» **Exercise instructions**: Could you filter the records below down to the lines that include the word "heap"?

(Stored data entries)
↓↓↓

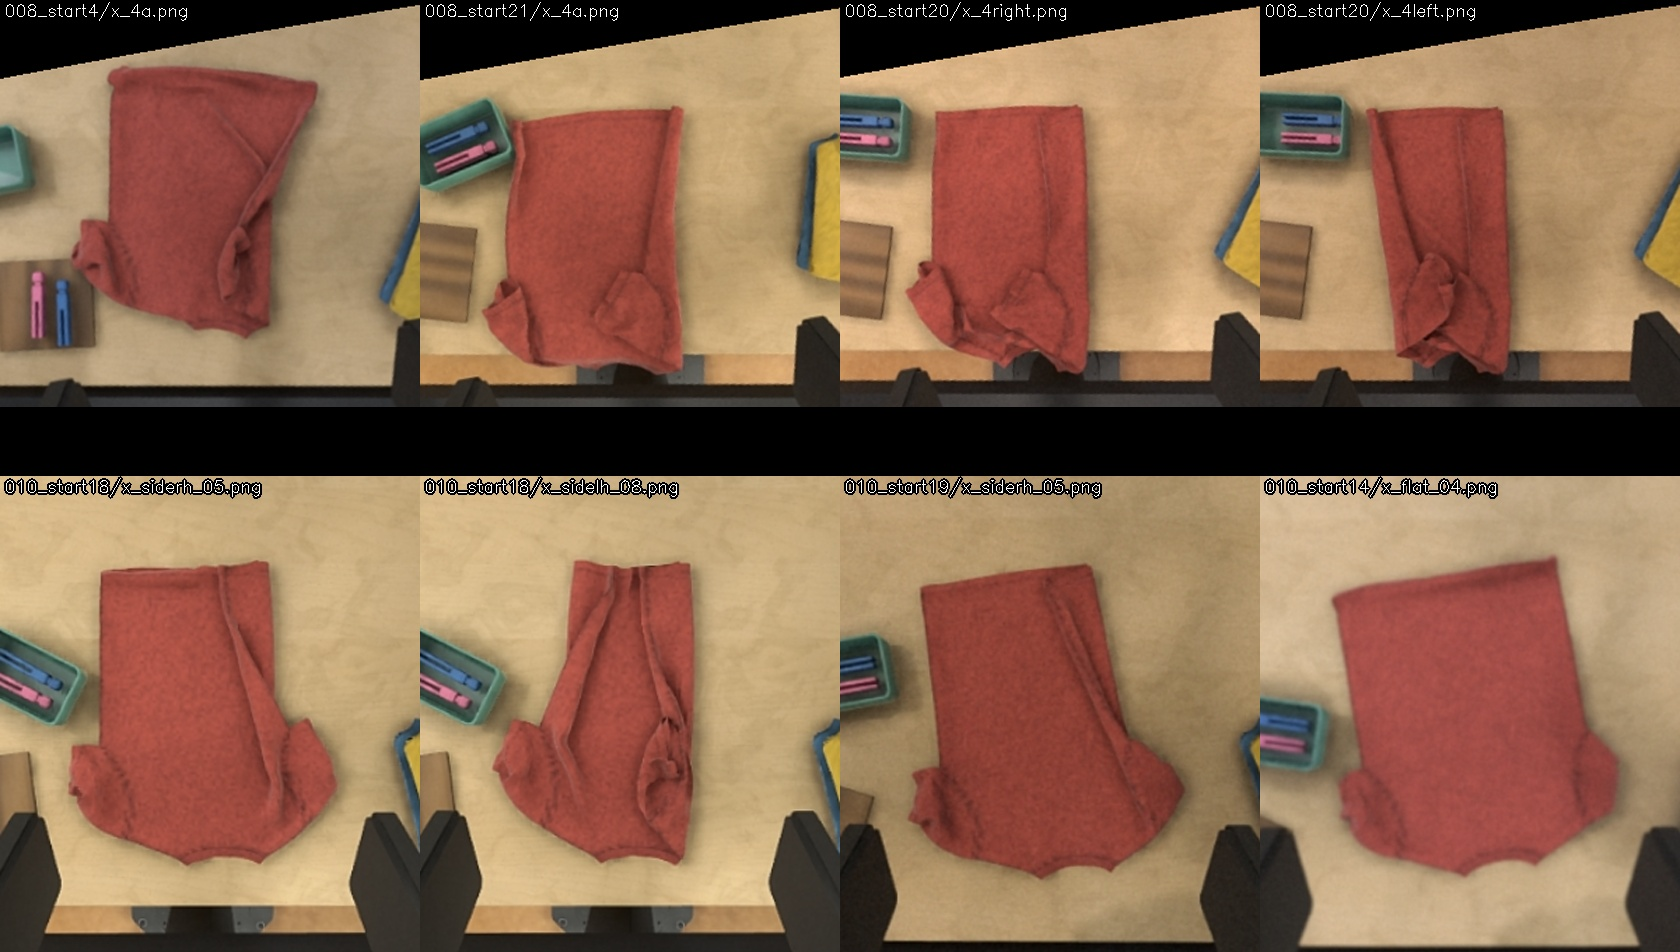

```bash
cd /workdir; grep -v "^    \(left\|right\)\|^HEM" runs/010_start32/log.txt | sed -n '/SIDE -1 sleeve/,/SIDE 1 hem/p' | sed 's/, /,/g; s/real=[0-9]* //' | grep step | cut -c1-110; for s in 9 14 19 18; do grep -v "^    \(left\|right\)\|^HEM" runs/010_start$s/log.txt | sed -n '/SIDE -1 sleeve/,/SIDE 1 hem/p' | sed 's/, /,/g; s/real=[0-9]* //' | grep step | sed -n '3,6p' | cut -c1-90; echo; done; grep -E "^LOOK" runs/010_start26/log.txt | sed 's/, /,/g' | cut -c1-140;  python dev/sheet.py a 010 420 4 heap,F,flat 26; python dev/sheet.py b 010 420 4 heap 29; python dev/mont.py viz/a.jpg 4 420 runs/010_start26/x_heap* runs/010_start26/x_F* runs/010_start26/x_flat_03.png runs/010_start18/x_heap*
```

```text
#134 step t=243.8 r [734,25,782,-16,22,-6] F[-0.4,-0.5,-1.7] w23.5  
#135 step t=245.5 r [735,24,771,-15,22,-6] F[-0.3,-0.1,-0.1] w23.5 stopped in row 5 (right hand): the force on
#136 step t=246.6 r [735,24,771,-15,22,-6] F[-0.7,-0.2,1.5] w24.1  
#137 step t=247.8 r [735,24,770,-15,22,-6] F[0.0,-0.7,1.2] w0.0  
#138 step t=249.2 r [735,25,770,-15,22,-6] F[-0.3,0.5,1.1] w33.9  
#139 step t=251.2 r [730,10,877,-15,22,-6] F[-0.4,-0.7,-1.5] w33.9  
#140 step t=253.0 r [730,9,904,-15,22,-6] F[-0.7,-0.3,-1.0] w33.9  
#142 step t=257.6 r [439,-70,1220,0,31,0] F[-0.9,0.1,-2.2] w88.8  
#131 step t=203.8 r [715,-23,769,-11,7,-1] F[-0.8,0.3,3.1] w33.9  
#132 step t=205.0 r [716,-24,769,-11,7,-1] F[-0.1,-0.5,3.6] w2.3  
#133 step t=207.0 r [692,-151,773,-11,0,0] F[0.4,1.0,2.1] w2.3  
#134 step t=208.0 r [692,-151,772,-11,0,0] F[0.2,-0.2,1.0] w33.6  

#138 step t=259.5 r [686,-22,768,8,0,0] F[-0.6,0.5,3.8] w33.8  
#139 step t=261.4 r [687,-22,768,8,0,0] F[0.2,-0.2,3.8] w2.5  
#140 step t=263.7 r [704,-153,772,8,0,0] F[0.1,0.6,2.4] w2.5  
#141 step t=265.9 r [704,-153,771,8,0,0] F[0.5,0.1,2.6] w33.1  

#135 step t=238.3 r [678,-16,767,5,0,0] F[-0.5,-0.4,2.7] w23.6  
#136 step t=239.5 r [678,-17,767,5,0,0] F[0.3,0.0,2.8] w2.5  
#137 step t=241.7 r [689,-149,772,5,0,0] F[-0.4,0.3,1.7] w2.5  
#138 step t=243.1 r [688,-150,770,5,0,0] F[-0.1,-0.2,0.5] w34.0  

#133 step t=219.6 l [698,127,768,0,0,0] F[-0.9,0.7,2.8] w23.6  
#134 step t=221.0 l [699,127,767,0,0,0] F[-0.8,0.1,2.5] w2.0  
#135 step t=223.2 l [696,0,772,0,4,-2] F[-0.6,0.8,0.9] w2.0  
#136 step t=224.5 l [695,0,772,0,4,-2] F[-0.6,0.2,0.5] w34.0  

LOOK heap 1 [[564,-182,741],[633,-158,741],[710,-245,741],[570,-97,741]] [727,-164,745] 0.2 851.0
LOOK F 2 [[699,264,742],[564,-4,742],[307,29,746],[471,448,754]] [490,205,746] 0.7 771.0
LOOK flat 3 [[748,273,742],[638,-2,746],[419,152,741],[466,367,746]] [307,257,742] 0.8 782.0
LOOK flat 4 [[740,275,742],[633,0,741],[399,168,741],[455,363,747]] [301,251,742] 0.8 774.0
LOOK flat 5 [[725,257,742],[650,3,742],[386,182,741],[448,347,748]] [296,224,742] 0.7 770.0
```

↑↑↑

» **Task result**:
cd /workdir; grep -v "^    \(left\|right\)\|^HEM" runs/010_start32/log.txt | sed -n '/SIDE -1 sleeve/,/SIDE 1 hem/p' | sed 's/, /,/g; s/real=[0-9]* //' | grep step | cut -c1-110; for s in 9 14 19 18; do grep -v "^    \(left\|right\)\|^HEM" runs/010_start$s/log.txt | sed -n '/SIDE -1 sleeve/,/SIDE 1 hem/p' | sed 's/, /,/g; s/real=[0-9]* //' | grep step | sed -n '3,6p' | cut -c1-90; echo; done; grep -E "^LOOK" runs/010_start26/log.txt | sed 's/, /,/g' | cut -c1-140;  python dev/sheet.py a 010 420 4 heap,F,flat 26; python dev/sheet.py b 010 420 4 heap 29; python dev/mont.py viz/a.jpg 4 420 runs/010_start26/x_heap* runs/010_start26/x_F* runs/010_start26/x_flat_03.png runs/010_start18/x_heap*
LOOK heap 1 [[564,-182,741],[633,-158,741],[710,-245,741],[570,-97,741]] [727,-164,745] 0.2 851.0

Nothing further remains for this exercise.